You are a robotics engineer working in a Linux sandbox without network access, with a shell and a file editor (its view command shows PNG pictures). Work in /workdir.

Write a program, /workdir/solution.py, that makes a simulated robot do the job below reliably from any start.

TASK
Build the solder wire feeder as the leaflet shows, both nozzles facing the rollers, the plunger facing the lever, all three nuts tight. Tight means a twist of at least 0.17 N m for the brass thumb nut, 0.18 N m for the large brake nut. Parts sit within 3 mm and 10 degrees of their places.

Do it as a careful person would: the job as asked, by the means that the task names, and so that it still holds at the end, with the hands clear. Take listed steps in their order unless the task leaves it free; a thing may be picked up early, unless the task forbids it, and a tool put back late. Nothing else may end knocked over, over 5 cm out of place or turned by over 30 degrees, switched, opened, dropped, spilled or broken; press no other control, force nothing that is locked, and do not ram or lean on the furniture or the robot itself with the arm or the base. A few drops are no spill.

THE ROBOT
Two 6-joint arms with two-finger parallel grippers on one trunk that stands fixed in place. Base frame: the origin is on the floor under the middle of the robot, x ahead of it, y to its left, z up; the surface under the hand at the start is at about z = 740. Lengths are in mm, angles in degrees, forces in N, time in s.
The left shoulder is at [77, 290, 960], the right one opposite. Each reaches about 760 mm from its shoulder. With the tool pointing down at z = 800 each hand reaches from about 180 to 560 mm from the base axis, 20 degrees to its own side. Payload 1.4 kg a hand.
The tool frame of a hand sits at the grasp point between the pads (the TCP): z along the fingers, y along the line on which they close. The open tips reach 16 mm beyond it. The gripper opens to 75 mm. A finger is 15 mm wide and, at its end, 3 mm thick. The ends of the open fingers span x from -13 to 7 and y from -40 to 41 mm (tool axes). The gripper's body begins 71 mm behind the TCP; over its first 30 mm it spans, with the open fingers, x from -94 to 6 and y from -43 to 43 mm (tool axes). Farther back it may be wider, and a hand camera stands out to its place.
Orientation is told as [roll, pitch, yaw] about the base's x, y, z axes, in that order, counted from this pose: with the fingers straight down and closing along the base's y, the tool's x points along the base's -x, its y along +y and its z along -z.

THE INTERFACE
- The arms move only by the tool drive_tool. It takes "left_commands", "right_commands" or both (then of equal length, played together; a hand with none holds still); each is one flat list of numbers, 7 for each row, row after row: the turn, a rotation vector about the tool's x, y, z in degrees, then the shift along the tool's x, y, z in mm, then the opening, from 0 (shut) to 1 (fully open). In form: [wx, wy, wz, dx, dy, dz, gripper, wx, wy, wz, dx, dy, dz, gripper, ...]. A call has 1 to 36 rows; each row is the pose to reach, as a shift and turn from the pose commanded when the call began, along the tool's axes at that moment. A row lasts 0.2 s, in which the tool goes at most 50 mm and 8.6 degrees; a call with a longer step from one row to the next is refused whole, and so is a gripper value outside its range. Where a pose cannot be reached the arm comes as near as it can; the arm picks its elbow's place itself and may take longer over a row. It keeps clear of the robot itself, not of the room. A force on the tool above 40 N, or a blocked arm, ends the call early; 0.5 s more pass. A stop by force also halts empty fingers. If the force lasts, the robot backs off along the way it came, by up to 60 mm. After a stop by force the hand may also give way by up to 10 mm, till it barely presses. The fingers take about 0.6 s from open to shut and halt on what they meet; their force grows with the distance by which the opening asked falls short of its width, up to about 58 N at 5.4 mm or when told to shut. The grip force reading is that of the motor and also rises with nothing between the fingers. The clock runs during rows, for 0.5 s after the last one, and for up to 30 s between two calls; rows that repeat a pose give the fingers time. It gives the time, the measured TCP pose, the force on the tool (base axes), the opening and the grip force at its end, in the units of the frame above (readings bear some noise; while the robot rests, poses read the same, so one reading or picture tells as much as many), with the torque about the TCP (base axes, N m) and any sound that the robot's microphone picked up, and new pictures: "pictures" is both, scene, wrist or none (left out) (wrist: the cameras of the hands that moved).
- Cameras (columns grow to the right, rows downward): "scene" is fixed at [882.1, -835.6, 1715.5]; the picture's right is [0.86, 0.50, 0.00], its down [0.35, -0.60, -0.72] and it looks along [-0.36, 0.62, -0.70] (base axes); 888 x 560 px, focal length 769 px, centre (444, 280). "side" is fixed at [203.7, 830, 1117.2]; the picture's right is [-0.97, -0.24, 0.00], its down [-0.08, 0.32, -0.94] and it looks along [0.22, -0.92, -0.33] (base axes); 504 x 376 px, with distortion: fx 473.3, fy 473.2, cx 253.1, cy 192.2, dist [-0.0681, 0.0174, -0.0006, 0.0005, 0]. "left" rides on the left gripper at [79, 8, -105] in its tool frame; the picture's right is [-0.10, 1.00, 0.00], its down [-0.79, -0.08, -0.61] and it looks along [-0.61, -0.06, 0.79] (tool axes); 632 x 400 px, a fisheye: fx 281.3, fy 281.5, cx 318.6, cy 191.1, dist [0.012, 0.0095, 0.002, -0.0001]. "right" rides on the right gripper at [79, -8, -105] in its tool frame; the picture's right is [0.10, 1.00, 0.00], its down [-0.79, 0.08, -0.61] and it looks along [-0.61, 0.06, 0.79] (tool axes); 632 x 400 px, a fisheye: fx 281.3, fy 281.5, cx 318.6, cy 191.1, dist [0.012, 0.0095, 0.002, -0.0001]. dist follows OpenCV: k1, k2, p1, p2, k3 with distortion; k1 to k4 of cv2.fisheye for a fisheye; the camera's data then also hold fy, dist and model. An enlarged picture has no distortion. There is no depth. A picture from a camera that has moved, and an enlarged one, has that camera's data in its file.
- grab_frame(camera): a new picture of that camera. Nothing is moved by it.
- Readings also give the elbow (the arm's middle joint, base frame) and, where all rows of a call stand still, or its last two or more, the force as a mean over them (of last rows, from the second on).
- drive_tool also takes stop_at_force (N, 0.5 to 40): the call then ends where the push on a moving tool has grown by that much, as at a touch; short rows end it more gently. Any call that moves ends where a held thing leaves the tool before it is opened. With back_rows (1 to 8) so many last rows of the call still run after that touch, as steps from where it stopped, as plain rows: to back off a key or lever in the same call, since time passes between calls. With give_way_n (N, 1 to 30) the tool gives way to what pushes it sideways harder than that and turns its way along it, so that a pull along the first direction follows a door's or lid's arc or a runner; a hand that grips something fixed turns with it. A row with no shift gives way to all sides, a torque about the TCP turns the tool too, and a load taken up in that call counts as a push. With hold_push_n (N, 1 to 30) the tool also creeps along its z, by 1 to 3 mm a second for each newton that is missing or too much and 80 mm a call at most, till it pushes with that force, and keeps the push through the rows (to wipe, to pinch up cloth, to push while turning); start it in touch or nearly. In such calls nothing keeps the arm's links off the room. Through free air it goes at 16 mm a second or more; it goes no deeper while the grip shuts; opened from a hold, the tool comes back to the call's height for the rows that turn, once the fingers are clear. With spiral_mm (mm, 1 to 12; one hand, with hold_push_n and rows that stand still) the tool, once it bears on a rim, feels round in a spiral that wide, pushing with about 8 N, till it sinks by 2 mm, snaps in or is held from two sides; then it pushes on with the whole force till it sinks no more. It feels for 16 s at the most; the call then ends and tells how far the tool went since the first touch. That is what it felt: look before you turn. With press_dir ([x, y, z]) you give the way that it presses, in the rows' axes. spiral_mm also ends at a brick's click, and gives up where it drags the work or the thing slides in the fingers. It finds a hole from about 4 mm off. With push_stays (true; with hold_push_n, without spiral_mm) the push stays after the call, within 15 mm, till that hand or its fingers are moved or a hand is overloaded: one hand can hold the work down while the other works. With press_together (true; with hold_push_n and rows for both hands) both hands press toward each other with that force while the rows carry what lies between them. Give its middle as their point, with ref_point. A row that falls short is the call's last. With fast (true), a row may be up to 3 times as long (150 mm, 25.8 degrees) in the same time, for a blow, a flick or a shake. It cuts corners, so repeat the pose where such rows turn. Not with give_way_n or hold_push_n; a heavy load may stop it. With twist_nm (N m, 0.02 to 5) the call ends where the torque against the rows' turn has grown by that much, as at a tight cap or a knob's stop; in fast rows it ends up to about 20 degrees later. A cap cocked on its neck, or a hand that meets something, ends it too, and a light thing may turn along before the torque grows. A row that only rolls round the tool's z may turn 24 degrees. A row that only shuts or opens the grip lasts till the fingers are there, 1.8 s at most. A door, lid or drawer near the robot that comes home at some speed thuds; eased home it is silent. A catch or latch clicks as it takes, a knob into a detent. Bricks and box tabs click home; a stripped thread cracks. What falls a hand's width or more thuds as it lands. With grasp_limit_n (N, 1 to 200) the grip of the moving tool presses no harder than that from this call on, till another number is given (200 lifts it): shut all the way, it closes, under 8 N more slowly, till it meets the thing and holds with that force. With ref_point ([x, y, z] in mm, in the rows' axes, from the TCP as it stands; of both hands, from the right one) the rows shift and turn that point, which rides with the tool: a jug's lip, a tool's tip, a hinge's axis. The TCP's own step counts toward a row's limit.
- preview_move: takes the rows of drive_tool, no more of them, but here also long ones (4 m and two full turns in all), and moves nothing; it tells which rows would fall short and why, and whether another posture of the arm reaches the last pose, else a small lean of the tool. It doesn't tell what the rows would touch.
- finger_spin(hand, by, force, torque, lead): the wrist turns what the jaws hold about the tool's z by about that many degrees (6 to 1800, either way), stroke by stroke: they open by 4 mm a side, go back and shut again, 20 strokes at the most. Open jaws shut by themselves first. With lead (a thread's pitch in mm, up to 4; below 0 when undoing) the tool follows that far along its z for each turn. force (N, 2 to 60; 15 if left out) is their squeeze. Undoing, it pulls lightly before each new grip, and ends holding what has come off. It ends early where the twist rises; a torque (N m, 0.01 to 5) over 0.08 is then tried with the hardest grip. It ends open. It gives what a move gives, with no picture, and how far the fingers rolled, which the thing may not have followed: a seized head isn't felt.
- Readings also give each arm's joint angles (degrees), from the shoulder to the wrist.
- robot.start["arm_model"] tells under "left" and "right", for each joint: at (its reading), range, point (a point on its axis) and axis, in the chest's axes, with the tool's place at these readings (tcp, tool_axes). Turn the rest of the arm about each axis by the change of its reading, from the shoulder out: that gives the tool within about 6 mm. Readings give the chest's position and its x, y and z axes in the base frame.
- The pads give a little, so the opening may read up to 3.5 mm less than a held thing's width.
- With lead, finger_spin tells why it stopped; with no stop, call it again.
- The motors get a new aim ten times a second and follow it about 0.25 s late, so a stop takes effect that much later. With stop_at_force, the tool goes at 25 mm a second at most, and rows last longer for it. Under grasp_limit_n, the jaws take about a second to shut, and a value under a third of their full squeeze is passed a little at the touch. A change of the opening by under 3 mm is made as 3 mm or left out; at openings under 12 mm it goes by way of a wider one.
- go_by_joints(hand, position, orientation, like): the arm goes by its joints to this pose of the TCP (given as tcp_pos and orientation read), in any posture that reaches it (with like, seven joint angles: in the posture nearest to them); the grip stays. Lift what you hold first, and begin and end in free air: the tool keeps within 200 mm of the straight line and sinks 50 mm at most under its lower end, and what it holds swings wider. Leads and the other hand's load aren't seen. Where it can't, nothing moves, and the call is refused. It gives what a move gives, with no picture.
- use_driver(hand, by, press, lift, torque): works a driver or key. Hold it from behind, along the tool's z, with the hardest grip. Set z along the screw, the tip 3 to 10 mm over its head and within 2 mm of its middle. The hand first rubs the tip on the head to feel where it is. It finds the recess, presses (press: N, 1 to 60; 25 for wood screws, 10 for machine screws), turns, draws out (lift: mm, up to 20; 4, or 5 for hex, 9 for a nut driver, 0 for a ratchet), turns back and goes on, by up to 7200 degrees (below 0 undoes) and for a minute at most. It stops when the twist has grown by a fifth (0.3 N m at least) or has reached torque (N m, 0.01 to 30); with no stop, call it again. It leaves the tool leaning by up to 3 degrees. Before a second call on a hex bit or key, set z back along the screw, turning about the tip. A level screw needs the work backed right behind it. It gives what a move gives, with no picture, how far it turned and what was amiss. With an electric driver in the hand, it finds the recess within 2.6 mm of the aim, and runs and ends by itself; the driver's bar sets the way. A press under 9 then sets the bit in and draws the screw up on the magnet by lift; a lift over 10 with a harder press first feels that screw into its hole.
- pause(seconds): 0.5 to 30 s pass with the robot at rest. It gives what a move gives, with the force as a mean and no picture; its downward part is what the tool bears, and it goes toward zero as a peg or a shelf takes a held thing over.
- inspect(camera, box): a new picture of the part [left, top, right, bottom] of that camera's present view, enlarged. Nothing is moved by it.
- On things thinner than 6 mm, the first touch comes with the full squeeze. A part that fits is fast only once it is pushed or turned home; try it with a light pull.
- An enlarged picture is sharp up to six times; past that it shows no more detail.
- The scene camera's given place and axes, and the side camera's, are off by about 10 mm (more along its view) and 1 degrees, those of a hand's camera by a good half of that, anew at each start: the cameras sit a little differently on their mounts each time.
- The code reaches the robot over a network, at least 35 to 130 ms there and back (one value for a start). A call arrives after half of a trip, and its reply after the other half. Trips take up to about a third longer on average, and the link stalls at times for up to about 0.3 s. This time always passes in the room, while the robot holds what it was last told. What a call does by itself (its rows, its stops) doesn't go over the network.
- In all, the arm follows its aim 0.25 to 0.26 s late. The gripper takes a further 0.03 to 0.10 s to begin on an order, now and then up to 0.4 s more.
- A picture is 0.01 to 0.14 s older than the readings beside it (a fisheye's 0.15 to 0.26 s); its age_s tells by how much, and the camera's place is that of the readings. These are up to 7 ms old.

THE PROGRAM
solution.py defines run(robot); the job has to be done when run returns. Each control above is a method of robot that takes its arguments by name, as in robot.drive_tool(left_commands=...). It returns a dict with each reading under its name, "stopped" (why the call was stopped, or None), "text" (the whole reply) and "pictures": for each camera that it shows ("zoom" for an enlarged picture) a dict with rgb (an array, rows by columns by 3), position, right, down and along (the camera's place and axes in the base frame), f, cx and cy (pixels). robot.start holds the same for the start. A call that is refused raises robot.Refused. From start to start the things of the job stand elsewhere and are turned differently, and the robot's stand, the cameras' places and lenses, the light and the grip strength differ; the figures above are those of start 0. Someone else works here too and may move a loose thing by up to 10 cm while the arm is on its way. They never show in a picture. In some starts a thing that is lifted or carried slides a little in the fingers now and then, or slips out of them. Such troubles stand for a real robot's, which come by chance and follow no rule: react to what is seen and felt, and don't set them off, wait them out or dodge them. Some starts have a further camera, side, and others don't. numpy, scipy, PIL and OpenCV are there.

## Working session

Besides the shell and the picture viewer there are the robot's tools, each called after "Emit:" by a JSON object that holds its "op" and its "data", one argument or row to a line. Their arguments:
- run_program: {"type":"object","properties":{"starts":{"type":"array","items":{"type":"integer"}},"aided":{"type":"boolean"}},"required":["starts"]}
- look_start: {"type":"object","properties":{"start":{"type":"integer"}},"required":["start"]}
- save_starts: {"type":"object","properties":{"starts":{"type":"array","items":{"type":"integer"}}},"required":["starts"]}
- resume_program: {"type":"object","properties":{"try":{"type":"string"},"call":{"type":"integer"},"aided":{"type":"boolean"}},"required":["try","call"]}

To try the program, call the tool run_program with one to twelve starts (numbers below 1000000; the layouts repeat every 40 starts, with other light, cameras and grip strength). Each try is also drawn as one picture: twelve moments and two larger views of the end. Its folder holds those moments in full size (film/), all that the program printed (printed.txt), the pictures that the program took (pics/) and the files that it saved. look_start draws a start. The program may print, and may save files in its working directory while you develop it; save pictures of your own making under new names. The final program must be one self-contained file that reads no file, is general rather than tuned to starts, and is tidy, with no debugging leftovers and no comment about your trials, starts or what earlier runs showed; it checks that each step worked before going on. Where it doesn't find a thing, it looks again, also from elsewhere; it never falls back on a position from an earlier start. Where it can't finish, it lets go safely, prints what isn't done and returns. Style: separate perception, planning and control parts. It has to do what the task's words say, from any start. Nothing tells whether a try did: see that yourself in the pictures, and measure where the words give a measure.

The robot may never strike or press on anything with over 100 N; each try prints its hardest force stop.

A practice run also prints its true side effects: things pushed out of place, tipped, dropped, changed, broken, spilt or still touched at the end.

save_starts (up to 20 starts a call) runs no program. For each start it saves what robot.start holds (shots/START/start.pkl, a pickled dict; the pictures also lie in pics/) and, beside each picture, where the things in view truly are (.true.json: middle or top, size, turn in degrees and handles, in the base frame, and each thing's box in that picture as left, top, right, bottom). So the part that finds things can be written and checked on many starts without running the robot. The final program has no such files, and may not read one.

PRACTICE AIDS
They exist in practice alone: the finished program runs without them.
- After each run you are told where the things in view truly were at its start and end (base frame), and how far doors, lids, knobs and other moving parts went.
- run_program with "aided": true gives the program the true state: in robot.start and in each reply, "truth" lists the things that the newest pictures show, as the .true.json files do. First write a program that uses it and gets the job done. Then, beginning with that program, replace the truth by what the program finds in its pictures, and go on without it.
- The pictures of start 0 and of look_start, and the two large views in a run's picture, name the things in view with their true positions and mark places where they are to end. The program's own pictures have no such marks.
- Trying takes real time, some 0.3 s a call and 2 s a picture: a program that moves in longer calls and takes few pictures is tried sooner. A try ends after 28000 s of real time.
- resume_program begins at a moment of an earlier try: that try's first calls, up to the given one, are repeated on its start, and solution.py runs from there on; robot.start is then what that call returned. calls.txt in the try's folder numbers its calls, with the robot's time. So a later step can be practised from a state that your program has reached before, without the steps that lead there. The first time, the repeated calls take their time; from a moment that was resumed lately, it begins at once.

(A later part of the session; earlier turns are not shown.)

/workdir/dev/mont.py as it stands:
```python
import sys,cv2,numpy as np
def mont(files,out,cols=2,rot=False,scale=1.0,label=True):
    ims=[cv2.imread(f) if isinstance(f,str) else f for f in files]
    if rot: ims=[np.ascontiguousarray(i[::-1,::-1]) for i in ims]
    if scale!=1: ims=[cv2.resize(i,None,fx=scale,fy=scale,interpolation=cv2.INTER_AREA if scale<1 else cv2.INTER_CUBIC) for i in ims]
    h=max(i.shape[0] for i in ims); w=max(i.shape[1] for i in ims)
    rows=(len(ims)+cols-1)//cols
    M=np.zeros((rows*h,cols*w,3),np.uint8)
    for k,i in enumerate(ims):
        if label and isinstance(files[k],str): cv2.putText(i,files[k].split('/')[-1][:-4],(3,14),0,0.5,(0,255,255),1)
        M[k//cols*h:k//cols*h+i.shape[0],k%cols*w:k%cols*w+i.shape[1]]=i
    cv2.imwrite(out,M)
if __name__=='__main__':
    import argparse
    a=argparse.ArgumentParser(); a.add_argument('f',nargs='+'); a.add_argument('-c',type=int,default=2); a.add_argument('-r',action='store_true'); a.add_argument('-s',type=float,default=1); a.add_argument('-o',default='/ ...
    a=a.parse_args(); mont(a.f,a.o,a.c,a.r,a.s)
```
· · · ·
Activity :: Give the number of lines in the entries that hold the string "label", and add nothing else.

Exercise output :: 2